A Type 1 hypervisor runs directly on bare metal hardware -- there is no host operating system between the hypervisor and the hardware. This is the highest-performance model: the lowest latency, best resource utilization, and simplest security patching path for production workloads. Arcfra Virtualization Engine (AVE) is a KVM-based Type 1 hypervisor running on ACOS.

Best for: Production edge deployments with performance requirements -- factory automation, real-time control systems, low-latency trading, medical diagnostics. Not suitable for resource-constrained IoT-class hardware.

Deployment Model 2: Type 2 Hypervisor (Hosted Virtualization)

A Type 2 hypervisor runs on top of a host operating system, which then provisions VM compute instances. This introduces an additional software layer that consumes resources and adds latency. It is easier to deploy but is primarily used for development, test, and small-scale environments. It is rarely used for production edge deployments.

Best for: Development and test environments, small office edge deployments with modest performance requirements. Generally not appropriate for enterprise-grade production edge.
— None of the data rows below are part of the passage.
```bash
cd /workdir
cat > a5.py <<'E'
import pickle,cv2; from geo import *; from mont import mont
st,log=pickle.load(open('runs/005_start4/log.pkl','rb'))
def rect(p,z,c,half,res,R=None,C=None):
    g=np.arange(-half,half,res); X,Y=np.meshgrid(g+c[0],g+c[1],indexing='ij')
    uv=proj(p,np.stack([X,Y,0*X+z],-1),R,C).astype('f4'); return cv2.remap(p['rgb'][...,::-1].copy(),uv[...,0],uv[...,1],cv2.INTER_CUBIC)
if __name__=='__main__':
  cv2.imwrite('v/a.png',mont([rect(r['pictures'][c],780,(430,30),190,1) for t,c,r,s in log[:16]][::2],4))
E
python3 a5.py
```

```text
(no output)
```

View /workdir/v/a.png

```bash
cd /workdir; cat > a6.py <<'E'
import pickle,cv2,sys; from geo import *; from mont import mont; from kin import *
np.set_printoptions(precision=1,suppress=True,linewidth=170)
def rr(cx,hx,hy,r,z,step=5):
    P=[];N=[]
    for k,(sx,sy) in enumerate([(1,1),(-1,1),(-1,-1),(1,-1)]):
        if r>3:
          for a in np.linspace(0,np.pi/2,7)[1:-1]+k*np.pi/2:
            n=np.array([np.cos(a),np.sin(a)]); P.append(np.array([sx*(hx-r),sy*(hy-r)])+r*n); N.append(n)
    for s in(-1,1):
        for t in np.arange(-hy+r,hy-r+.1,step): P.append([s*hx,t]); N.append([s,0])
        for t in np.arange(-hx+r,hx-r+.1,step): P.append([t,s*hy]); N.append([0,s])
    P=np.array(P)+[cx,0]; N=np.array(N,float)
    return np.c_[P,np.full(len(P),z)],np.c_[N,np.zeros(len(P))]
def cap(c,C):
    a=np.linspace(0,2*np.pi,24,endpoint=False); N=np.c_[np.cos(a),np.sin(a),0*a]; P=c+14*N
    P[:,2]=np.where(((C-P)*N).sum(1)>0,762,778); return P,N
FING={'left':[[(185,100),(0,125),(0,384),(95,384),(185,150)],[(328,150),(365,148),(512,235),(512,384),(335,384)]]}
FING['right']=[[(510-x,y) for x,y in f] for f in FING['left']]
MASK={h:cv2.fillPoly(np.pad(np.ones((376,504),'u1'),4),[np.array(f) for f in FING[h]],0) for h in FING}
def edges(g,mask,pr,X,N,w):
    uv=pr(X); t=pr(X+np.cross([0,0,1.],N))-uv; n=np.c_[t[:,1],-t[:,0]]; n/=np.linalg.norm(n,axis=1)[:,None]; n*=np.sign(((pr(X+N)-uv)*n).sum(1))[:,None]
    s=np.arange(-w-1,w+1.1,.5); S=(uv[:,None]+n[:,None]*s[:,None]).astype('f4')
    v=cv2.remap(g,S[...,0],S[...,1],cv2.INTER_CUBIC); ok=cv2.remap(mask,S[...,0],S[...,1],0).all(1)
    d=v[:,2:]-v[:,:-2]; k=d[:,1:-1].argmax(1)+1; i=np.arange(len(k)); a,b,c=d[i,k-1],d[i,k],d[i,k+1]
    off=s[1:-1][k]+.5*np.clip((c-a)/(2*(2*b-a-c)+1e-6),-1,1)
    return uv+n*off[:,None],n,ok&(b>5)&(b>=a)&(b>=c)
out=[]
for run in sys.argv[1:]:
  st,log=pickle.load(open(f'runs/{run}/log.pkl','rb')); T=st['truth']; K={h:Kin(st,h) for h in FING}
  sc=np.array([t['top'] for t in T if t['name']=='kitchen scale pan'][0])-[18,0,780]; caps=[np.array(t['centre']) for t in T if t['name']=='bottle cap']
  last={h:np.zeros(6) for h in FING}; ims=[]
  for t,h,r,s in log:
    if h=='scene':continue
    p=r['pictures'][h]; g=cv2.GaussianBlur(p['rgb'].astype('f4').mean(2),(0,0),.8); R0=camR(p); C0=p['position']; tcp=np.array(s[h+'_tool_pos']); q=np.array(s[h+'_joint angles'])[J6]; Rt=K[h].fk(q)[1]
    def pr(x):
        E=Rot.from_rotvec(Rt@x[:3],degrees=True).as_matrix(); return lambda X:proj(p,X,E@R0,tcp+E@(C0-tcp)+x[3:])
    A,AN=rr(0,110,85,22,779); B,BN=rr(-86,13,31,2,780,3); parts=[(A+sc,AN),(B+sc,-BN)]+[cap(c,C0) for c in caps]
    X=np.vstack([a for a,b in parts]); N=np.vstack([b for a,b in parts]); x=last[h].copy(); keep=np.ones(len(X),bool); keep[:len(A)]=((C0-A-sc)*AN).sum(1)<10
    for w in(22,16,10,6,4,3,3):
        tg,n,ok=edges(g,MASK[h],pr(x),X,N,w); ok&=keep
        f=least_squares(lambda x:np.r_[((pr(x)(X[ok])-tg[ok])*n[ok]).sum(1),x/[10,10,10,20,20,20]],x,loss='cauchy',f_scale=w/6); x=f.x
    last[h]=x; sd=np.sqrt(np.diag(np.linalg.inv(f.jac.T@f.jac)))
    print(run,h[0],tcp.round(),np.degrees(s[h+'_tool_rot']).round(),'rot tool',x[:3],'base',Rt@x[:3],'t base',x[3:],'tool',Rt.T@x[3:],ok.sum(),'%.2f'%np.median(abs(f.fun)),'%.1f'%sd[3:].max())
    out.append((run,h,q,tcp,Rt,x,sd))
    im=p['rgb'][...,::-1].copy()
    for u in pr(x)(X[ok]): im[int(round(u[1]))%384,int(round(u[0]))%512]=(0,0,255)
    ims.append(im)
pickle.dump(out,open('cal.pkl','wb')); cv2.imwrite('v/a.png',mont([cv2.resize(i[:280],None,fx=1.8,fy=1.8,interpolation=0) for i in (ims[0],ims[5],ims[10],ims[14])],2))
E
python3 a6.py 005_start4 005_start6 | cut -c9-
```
Deployment Model 3: Container Runtime

A container runtime runs on top of a host operating system to provision container instances. Containers are more flexible than VMs, faster to provision, and share the host kernel (which creates security boundary considerations). Kubernetes is the dominant container orchestration layer at the edge. Arcfra Kubernetes Engine (AKE) provides a production-grade Kubernetes distribution running on ACOS.

Best for: Cloud-native edge deployments where development velocity and deployment flexibility are prioritized over raw performance. The dominant model for new edge deployments where containers are already the standard workload format.

Deployment Model 4: Integrated Hardware and Software (Preconfigured HCI)

A prepackaged solution where hardware and software are co-engineered, pre-installed, and delivered as a single validated unit. The customer receives the system pre-racked, preconfigured, and ready to power on. This minimizes on-site deployment risk and integration work. Examples: Dell PowerEdge MX with VMware vSAN, Cisco UCS with Nutanix, Arcfra ACOS on approved hardware.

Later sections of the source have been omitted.